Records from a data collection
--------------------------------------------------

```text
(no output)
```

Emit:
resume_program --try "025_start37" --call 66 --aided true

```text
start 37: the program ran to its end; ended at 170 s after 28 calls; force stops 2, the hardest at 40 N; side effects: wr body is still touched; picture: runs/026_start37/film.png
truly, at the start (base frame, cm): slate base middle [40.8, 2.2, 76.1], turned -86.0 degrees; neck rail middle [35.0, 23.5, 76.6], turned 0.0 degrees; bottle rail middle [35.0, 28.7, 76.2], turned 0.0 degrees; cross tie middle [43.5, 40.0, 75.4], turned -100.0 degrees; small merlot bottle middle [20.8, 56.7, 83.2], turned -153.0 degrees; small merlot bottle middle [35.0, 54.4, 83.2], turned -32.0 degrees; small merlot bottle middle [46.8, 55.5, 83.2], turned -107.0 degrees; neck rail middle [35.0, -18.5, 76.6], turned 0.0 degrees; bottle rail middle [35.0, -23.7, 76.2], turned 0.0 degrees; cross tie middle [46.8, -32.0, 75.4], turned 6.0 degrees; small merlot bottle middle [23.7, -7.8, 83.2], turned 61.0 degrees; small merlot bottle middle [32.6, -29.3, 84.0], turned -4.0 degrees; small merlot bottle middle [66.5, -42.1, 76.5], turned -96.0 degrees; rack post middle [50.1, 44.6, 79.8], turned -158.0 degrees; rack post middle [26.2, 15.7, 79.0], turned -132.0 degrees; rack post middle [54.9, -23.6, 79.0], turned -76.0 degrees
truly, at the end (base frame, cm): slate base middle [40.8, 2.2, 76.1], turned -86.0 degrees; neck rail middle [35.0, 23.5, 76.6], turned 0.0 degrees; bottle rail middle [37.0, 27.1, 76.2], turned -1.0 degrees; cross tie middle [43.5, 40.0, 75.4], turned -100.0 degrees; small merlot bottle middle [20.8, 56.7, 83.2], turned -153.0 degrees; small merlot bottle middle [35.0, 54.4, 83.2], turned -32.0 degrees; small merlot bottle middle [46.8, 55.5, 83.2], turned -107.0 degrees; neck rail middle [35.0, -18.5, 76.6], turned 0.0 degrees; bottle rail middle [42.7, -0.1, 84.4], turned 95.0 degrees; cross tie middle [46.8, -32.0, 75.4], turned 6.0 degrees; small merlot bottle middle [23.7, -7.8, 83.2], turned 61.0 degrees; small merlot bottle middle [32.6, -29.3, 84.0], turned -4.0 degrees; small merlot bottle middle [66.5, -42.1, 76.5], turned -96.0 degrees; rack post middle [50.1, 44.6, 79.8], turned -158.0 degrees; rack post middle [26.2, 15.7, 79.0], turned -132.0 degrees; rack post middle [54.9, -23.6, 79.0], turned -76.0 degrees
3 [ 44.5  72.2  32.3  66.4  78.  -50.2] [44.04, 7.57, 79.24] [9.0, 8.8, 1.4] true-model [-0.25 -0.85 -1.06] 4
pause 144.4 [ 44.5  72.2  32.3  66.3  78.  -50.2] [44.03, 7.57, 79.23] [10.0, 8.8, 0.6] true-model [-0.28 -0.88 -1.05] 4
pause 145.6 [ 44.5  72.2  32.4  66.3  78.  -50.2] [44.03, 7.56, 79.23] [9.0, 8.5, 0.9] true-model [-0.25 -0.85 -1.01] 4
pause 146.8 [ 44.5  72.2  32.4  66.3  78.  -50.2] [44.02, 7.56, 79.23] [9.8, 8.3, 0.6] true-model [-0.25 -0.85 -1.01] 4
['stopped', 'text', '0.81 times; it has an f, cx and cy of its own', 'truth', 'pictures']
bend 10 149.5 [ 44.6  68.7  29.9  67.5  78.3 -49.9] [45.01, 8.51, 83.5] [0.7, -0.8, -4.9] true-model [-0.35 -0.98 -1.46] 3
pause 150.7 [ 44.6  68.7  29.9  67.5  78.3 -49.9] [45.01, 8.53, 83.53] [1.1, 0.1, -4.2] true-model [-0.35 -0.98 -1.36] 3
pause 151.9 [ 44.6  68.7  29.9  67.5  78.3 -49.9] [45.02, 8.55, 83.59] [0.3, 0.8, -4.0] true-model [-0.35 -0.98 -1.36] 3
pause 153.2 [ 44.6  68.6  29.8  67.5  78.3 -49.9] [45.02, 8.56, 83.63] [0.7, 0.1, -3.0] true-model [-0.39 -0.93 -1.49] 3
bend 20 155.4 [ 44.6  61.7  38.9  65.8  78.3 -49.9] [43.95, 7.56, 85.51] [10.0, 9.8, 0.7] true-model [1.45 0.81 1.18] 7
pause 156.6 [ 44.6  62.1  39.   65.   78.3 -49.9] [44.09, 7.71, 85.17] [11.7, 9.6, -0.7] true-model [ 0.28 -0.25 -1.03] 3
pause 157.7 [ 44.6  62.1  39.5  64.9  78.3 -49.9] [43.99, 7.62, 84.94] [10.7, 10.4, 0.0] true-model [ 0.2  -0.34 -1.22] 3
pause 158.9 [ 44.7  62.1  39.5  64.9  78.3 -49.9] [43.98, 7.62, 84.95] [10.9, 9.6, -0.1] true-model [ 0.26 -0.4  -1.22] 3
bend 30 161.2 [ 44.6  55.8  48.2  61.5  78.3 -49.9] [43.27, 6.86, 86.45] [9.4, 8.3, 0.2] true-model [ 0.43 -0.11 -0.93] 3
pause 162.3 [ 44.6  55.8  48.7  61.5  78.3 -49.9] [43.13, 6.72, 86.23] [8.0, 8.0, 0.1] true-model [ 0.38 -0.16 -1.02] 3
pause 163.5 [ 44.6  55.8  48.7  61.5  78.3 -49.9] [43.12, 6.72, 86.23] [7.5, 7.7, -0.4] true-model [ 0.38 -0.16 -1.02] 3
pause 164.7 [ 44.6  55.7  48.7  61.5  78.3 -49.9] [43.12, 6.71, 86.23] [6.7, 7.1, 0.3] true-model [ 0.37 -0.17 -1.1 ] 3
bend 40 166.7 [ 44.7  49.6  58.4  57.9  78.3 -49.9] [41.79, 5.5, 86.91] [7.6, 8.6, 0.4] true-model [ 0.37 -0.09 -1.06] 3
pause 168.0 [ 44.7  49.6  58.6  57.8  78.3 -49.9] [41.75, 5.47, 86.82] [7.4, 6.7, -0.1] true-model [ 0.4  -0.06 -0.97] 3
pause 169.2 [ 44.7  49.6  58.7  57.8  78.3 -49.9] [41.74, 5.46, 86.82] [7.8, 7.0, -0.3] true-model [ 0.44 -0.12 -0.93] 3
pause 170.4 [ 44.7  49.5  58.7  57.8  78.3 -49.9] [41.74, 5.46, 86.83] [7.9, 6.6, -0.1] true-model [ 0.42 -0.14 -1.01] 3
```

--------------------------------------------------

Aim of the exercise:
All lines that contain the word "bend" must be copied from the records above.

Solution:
bend 10 149.5 [ 44.6  68.7  29.9  67.5  78.3 -49.9] [45.01, 8.51, 83.5] [0.7, -0.8, -4.9] true-model [-0.35 -0.98 -1.46] 3
bend 20 155.4 [ 44.6  61.7  38.9  65.8  78.3 -49.9] [43.95, 7.56, 85.51] [10.0, 9.8, 0.7] true-model [1.45 0.81 1.18] 7
bend 30 161.2 [ 44.6  55.8  48.2  61.5  78.3 -49.9] [43.27, 6.86, 86.45] [9.4, 8.3, 0.2] true-model [ 0.43 -0.11 -0.93] 3
bend 40 166.7 [ 44.7  49.6  58.4  57.9  78.3 -49.9] [41.79, 5.5, 86.91] [7.6, 8.6, 0.4] true-model [ 0.37 -0.09 -1.06] 3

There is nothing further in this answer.